Integrated legal assistance service providers have developed a variety of strategies to help staff and clients manage these complicated requirements. In accordance with the ‘choice and consent model’ adopted by some providers, clients are asked to choose between accepting integrated services but jeopardising legal privilege on the one hand, and forgoing integrated services but retaining legal privilege on the other. Arguably, this imposes an unjustifiable constraint on people already experiencing disadvantage, forcing them to choose comprehensive legal and social support or the preservation of their fundamental legal rights.
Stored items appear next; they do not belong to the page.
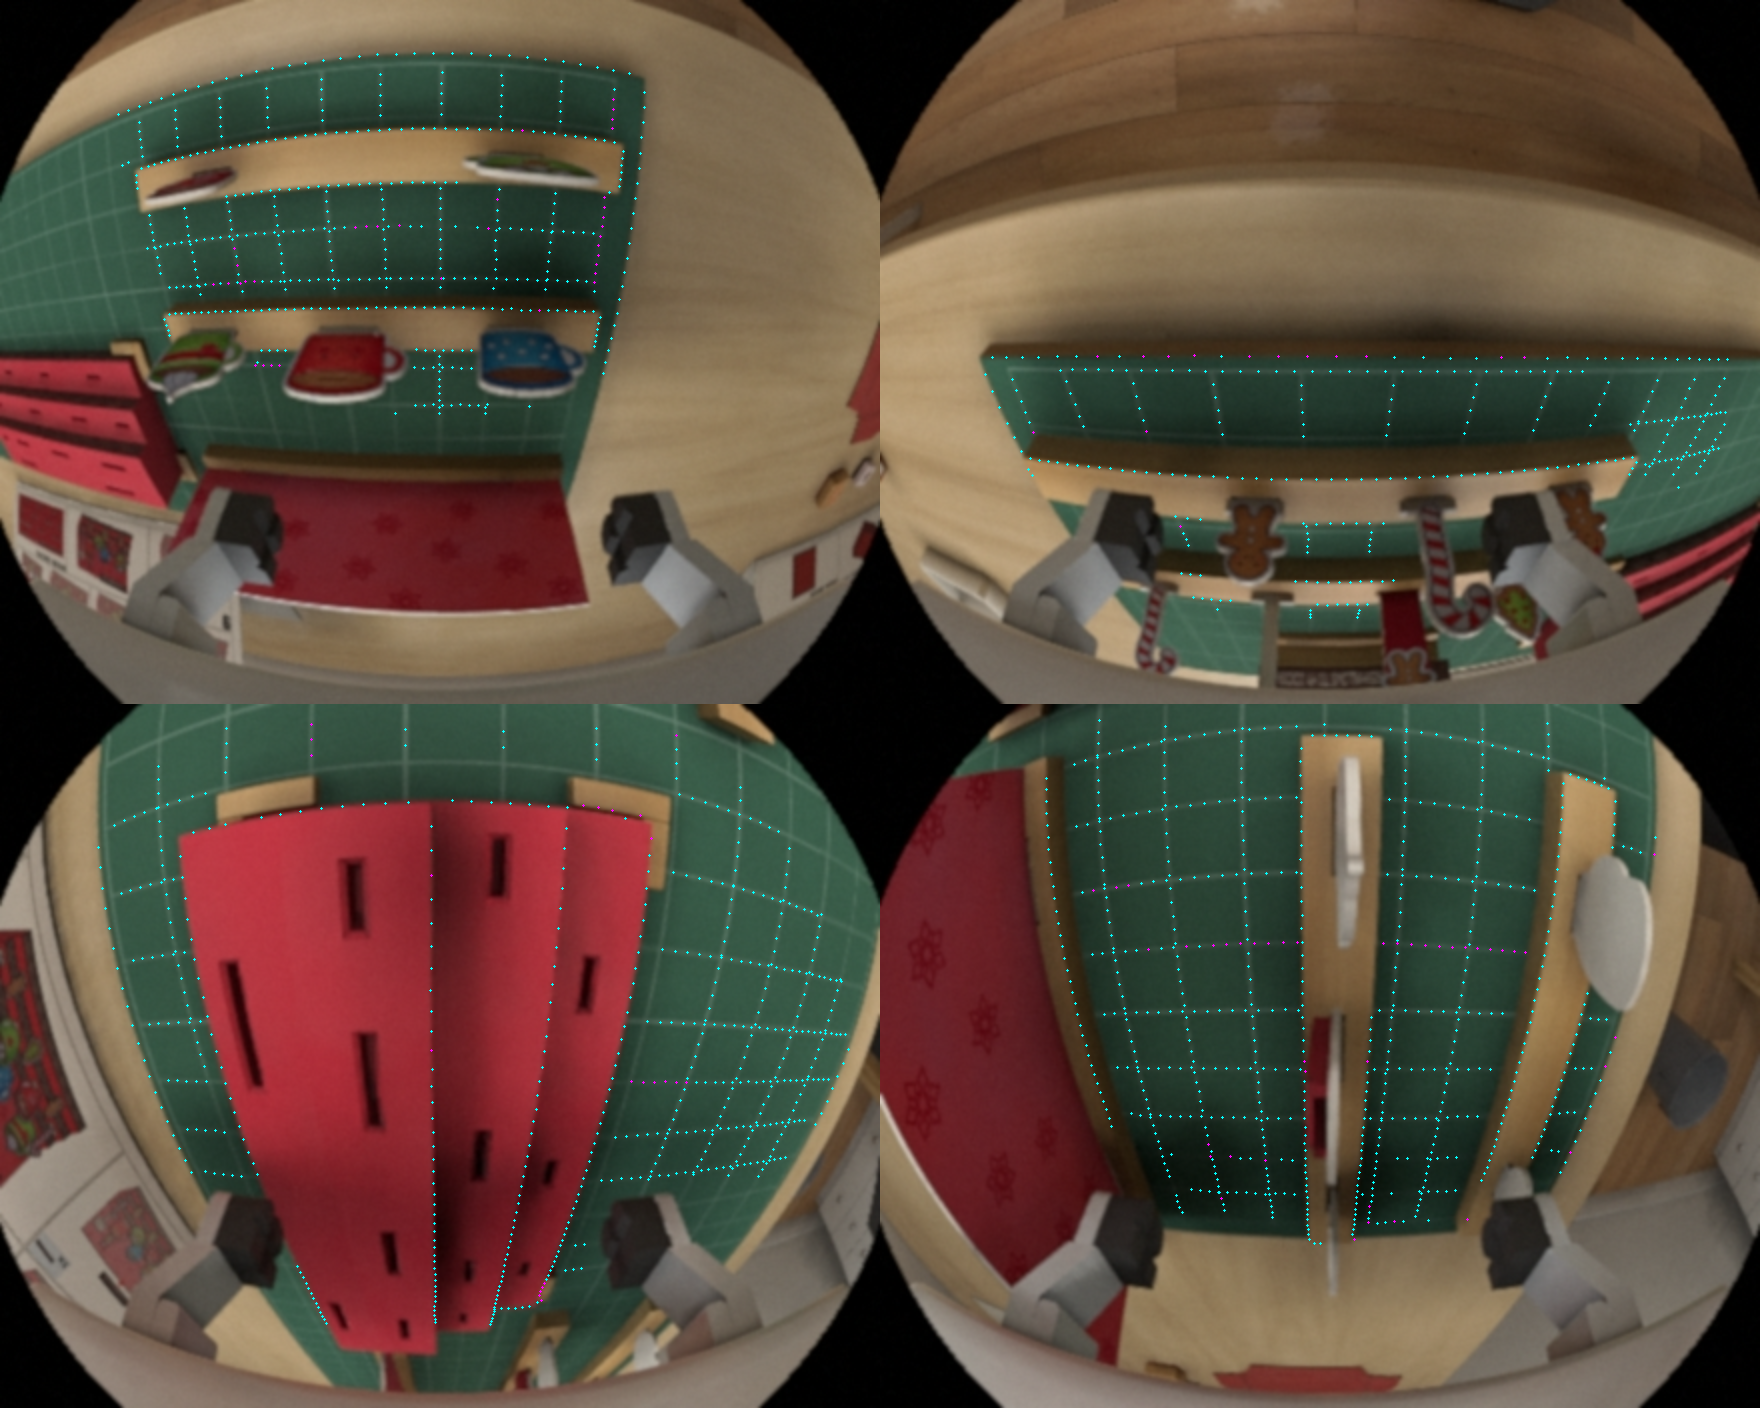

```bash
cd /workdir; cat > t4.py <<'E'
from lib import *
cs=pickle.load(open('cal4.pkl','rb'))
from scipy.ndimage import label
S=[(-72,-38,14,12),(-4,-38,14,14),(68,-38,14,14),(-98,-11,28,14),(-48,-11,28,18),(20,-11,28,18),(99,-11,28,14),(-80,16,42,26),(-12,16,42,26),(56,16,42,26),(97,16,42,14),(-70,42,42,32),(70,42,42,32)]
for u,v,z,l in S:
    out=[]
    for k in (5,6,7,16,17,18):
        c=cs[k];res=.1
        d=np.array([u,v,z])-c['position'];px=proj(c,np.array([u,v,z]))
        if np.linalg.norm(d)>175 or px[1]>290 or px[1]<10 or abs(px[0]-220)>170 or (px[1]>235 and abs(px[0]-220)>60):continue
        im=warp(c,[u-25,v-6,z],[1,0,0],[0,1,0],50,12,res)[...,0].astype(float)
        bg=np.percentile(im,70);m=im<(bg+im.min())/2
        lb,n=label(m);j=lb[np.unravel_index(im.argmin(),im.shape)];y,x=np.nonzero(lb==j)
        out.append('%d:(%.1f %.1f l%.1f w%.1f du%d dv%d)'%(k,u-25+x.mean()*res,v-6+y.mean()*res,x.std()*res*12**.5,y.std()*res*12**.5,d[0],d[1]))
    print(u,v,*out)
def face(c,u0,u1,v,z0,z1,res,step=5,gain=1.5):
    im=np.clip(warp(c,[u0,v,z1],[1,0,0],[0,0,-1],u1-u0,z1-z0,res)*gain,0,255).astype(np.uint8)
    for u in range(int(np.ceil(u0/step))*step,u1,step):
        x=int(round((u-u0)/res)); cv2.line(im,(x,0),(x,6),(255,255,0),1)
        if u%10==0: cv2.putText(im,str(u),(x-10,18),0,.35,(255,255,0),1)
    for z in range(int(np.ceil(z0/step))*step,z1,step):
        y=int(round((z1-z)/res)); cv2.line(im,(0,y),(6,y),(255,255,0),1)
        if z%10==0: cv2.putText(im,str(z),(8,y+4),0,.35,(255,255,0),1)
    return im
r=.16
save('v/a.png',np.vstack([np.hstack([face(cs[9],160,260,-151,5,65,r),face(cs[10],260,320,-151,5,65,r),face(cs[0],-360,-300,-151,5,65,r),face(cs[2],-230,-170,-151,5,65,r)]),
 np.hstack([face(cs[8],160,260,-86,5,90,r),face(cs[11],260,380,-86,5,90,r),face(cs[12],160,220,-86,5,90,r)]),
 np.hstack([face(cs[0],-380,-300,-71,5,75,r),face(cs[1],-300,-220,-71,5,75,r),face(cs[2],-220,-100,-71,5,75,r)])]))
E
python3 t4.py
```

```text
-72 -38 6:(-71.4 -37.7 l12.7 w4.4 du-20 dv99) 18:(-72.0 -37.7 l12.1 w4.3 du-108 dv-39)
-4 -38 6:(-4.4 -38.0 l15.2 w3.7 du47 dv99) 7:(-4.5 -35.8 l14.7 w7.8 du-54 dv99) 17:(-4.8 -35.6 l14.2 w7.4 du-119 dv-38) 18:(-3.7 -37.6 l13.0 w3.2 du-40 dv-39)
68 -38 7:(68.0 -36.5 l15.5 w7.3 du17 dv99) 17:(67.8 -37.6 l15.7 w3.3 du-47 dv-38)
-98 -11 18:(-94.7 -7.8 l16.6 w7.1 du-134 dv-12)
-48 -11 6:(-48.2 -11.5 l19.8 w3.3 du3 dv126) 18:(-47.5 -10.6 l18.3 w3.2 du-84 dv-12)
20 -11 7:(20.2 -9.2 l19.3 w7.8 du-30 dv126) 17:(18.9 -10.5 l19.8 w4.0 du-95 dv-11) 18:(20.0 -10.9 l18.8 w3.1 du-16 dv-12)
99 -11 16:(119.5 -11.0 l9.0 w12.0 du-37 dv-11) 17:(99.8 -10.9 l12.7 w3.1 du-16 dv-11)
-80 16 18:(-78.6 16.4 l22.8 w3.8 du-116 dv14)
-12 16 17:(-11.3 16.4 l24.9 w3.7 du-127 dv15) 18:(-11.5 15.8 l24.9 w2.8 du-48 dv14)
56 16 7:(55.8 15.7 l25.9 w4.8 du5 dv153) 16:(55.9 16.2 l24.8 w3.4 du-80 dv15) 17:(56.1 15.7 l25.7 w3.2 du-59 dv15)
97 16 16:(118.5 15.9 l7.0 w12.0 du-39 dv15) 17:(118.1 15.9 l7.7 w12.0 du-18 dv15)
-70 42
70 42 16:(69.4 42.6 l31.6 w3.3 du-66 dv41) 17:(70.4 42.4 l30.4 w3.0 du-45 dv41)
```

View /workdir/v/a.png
The Victorian Law Reform Commission will examine whether the law and practice relating to legal privilege and integrated legal assistance services should be changed. In conducting this review, the Commission will have regard to:
- legal privilege under common and statutory law
- the benefits of integrated legal assistance services to clients and the justice system
- the impact of integrated legal assistance services on legal privilege, and vice versa
- strategies used by integrated legal assistance service providers to balance the needs of clients
- legal developments in other common law jurisdictions
- the broad legal and ethical implications of reform in this area and
- any other matter relevant to the topic of inquiry.
Although the Commission may consider the commercial provision of integrated legal services in formulating its views, the Commission’s recommendations are to be confined to the relationship between legal privilege and the provision of integrated services in the legal assistance sector, consistent with the scope of this inquiry.